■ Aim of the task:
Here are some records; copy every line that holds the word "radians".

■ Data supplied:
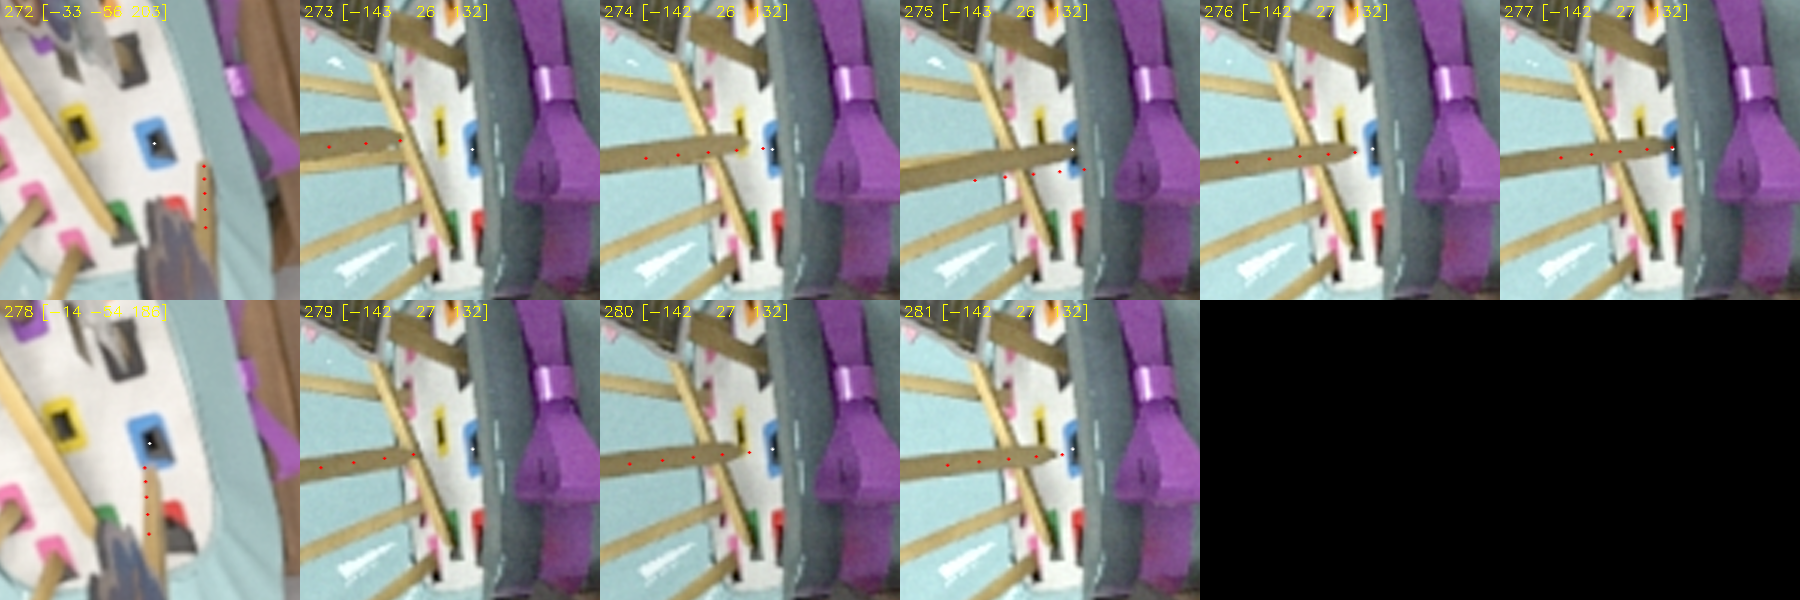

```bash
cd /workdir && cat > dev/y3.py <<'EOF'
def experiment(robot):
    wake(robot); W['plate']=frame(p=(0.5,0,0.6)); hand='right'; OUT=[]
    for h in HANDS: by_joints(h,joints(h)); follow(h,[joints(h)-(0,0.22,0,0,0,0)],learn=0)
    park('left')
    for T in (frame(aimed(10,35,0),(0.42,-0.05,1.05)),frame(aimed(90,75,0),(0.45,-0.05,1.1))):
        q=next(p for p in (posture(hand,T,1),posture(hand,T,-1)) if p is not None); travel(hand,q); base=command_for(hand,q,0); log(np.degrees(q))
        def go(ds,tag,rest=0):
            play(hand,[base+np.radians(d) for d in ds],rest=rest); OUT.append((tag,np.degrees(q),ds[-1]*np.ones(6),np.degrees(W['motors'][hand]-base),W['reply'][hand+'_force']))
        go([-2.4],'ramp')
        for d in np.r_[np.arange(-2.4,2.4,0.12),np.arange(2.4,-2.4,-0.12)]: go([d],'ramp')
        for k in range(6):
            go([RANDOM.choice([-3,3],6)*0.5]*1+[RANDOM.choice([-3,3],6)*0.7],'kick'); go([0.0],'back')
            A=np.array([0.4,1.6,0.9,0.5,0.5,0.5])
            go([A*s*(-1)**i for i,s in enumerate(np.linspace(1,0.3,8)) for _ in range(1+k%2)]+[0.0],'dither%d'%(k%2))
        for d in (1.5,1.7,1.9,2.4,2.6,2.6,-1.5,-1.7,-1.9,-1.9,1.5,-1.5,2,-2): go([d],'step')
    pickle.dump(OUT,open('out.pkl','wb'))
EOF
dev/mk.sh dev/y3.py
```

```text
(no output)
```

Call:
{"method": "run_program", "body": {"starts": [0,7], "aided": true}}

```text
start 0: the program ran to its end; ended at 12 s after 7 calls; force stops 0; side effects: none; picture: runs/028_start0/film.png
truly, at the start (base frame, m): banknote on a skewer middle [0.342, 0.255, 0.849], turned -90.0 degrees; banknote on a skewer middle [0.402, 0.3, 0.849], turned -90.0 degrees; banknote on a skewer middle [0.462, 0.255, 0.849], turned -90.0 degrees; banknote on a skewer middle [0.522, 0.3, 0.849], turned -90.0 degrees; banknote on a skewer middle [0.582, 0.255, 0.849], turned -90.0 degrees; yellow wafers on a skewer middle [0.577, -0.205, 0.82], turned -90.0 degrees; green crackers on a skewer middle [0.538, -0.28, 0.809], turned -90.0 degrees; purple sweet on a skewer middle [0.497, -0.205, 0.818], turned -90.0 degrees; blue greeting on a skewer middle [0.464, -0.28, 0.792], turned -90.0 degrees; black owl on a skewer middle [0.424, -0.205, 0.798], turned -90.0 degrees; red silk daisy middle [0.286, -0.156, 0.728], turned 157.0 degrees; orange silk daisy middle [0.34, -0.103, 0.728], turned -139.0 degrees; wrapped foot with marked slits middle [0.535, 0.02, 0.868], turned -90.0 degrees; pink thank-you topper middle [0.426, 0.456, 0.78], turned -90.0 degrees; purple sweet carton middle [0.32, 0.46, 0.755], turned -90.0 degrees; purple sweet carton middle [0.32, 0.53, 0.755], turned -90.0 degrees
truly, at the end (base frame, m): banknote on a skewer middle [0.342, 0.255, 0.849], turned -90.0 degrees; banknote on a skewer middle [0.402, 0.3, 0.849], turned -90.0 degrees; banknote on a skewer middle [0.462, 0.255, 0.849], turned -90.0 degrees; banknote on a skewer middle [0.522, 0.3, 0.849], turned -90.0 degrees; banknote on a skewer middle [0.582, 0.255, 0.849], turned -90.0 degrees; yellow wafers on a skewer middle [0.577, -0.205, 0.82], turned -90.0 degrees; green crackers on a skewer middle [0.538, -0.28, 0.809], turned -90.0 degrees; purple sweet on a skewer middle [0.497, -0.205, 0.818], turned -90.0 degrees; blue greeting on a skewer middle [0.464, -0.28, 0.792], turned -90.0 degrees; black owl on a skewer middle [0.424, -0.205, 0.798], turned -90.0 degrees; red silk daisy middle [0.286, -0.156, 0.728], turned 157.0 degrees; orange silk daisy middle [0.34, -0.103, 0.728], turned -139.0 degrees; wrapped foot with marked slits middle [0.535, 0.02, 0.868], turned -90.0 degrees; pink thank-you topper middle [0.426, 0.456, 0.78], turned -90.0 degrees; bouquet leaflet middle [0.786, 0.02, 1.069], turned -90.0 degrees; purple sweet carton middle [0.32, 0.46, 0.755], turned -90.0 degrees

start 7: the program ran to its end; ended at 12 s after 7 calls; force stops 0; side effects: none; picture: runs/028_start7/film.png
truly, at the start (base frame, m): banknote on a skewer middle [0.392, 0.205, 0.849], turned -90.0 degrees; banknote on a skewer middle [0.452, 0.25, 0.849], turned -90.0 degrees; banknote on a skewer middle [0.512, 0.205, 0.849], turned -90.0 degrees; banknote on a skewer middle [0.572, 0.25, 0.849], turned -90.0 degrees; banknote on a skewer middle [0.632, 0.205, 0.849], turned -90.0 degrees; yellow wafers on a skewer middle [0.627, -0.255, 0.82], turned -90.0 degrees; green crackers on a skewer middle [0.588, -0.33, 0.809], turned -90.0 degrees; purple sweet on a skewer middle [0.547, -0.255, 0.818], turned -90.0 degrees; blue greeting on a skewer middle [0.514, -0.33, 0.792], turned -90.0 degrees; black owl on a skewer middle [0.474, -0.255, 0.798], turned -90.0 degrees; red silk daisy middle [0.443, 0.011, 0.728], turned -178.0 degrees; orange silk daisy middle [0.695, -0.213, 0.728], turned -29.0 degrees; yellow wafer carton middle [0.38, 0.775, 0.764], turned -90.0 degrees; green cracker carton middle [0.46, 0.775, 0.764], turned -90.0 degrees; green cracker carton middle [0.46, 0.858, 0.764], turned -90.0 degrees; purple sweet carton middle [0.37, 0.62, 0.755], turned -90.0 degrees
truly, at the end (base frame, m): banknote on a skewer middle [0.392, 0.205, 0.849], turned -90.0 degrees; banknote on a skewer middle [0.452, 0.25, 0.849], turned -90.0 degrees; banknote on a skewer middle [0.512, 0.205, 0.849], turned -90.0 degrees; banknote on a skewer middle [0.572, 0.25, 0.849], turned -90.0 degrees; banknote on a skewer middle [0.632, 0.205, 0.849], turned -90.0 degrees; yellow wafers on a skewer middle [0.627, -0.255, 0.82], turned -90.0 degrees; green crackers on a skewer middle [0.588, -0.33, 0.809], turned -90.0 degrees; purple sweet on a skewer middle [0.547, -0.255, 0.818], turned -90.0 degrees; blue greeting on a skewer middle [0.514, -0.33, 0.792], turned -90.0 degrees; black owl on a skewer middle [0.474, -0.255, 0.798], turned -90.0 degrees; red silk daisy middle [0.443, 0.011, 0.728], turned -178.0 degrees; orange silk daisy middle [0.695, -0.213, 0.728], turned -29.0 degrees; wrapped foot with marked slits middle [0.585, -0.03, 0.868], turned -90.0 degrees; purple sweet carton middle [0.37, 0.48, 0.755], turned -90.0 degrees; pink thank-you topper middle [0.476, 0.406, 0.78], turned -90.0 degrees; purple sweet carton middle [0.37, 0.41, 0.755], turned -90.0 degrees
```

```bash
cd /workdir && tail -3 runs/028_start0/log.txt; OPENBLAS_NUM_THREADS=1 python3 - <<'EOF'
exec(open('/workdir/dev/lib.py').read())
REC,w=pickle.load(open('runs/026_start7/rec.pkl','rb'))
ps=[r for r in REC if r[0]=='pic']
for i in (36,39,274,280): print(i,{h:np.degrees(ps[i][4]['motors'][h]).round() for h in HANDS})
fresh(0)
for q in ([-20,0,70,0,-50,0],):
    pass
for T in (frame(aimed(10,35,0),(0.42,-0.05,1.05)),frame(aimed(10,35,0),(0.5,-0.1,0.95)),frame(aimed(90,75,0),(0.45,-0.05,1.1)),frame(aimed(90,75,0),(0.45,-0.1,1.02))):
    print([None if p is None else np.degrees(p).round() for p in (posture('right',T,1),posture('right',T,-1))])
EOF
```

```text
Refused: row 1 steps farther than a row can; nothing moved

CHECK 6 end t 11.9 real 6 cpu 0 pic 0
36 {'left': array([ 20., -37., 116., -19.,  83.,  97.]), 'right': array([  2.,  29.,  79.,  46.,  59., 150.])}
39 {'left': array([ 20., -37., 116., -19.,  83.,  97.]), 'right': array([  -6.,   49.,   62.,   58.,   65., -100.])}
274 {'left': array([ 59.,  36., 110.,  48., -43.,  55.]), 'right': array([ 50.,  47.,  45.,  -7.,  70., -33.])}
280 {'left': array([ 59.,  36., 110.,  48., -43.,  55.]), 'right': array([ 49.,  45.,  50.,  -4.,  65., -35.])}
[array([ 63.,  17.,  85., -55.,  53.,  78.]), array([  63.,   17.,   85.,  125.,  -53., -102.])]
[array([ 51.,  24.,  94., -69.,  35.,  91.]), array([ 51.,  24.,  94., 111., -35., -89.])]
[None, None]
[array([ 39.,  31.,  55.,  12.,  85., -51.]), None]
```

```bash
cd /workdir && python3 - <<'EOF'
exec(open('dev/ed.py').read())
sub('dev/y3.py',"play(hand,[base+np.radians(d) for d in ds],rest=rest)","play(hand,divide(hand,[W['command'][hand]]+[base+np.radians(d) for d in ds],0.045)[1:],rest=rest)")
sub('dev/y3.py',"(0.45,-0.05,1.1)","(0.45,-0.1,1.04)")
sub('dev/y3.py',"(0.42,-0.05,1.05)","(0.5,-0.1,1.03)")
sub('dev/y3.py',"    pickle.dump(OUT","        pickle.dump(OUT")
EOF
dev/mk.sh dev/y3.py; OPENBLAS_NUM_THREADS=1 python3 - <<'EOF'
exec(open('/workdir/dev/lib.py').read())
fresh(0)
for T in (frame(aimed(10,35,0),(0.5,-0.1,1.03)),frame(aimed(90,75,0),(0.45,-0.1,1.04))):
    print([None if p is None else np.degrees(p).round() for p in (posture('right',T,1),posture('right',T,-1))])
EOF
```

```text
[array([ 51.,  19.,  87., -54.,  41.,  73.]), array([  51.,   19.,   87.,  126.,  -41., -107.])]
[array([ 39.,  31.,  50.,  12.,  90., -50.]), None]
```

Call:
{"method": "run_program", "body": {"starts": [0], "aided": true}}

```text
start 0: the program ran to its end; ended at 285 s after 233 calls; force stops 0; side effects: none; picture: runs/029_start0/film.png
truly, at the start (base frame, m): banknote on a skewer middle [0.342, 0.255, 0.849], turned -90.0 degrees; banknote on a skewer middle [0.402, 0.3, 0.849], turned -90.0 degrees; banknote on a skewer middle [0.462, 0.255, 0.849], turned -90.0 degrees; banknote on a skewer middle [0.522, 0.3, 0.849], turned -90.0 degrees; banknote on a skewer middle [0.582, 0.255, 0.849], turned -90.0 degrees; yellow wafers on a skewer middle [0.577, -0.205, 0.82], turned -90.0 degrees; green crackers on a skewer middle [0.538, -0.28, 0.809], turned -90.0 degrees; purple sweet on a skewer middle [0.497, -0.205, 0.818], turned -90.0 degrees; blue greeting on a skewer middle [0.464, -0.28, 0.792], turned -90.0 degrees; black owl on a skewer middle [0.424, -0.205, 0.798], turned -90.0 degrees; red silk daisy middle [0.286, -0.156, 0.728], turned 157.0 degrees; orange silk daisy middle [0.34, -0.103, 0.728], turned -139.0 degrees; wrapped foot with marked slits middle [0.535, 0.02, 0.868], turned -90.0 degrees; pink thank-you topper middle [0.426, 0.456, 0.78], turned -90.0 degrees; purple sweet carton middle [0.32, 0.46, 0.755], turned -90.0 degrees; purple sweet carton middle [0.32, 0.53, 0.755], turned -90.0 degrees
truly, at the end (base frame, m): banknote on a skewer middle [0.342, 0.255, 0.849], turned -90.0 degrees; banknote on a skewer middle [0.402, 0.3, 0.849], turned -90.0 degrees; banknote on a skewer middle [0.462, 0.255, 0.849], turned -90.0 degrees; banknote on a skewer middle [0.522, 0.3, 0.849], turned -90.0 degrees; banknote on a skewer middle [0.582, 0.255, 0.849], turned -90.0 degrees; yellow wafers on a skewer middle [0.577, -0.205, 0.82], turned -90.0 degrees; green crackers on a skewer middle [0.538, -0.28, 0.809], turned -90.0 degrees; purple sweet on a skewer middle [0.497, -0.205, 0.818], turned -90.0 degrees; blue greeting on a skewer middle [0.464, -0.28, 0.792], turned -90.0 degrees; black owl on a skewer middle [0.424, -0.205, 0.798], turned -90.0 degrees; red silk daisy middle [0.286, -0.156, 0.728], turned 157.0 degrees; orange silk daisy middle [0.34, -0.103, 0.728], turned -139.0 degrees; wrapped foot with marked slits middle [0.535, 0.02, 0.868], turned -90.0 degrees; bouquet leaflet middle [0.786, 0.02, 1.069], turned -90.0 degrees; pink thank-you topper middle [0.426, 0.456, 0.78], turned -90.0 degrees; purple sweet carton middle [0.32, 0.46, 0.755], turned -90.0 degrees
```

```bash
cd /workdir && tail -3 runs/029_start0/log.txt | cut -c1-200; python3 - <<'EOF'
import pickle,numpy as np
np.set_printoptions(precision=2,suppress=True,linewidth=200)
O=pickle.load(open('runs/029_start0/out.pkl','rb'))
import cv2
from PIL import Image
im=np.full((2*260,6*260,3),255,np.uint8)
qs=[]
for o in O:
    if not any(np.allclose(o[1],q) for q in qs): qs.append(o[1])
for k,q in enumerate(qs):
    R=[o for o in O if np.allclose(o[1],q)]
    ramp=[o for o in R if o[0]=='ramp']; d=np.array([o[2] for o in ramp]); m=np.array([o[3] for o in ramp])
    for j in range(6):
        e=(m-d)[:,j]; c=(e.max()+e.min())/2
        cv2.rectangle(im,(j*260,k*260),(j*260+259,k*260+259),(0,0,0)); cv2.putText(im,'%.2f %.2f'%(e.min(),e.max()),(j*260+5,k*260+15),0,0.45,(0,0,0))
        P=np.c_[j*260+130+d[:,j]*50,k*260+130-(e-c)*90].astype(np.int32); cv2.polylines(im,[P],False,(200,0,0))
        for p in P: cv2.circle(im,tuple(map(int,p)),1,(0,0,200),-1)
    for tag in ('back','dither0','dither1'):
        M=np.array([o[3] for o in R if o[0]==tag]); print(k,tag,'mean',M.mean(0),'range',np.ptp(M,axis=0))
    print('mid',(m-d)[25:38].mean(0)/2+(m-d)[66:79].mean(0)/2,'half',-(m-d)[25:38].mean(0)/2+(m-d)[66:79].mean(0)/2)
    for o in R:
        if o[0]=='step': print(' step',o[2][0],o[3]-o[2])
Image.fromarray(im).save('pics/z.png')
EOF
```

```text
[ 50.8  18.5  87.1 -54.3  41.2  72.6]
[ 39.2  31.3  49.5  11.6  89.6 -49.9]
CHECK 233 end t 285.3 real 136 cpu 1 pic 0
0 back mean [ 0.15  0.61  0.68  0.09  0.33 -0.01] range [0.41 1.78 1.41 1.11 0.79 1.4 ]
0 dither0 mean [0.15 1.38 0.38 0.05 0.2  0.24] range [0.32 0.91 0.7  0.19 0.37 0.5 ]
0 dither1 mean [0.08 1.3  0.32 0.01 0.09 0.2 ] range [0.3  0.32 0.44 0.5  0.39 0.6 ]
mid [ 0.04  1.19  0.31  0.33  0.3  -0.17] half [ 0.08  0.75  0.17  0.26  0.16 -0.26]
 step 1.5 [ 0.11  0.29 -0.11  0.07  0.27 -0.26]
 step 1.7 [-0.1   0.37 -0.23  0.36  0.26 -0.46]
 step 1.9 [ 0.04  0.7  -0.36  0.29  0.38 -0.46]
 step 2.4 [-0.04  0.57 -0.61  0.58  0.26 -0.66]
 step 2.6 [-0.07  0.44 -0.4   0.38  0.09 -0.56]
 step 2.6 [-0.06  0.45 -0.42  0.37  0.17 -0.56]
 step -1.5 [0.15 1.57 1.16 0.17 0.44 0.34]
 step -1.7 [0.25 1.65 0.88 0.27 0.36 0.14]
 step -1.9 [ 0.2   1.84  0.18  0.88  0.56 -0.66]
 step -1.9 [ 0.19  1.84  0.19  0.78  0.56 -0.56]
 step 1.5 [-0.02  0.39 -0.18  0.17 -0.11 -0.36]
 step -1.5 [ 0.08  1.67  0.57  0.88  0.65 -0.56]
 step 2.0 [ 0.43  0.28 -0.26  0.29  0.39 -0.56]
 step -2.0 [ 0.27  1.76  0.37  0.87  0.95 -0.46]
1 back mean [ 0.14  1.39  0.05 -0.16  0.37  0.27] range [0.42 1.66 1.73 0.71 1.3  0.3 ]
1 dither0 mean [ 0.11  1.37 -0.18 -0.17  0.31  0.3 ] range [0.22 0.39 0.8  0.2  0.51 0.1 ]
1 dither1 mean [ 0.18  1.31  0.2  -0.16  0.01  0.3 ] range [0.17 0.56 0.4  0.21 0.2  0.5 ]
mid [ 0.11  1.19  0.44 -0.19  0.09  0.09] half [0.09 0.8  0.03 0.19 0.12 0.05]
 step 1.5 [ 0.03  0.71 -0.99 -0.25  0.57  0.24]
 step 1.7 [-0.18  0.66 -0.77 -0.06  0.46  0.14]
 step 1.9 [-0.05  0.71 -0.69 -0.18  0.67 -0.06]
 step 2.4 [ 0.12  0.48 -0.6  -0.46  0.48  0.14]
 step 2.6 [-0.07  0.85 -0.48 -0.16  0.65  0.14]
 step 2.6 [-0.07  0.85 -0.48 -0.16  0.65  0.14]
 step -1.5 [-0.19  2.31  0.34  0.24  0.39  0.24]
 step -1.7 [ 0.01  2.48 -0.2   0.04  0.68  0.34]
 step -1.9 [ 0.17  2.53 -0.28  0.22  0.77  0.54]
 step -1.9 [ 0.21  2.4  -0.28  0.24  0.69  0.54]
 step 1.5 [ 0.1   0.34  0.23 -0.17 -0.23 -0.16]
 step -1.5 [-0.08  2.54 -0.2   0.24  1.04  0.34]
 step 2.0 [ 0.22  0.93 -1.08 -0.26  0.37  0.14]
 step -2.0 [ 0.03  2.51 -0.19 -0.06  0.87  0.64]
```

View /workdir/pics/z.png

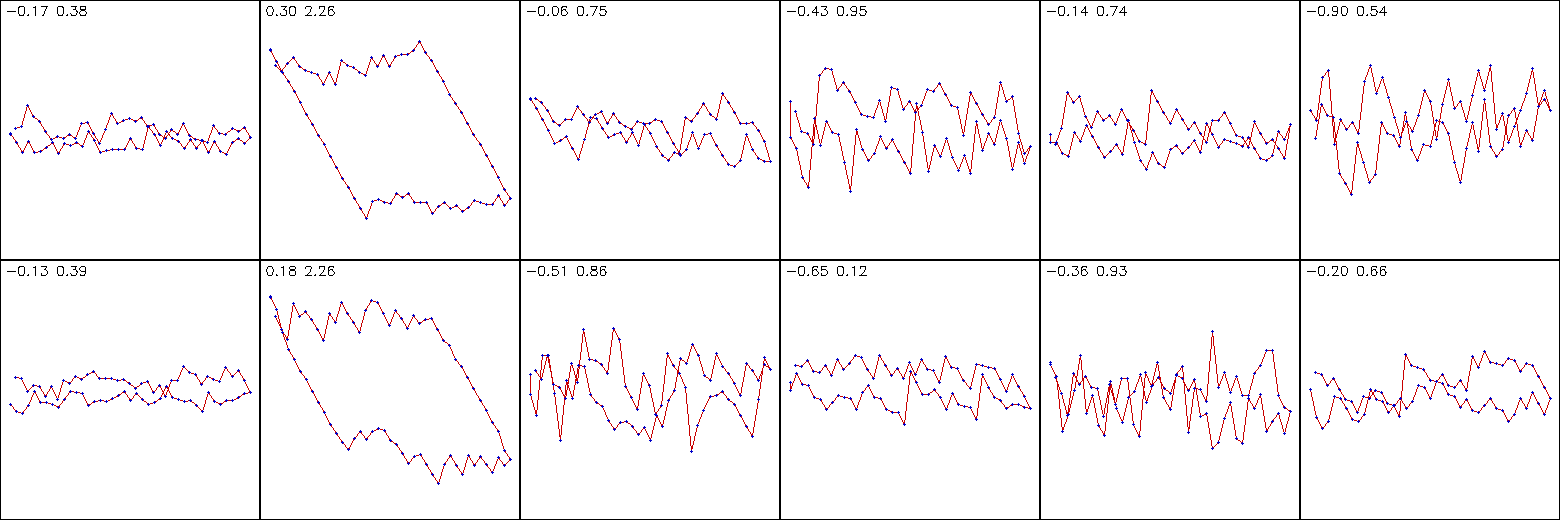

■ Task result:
            play(hand,[base+np.radians(d) for d in ds],rest=rest); OUT.append((tag,np.degrees(q),ds[-1]*np.ones(6),np.degrees(W['motors'][hand]-base),W['reply'][hand+'_force']))
sub('dev/y3.py',"play(hand,[base+np.radians(d) for d in ds],rest=rest)","play(hand,divide(hand,[W['command'][hand]]+[base+np.radians(d) for d in ds],0.045)[1:],rest=rest)")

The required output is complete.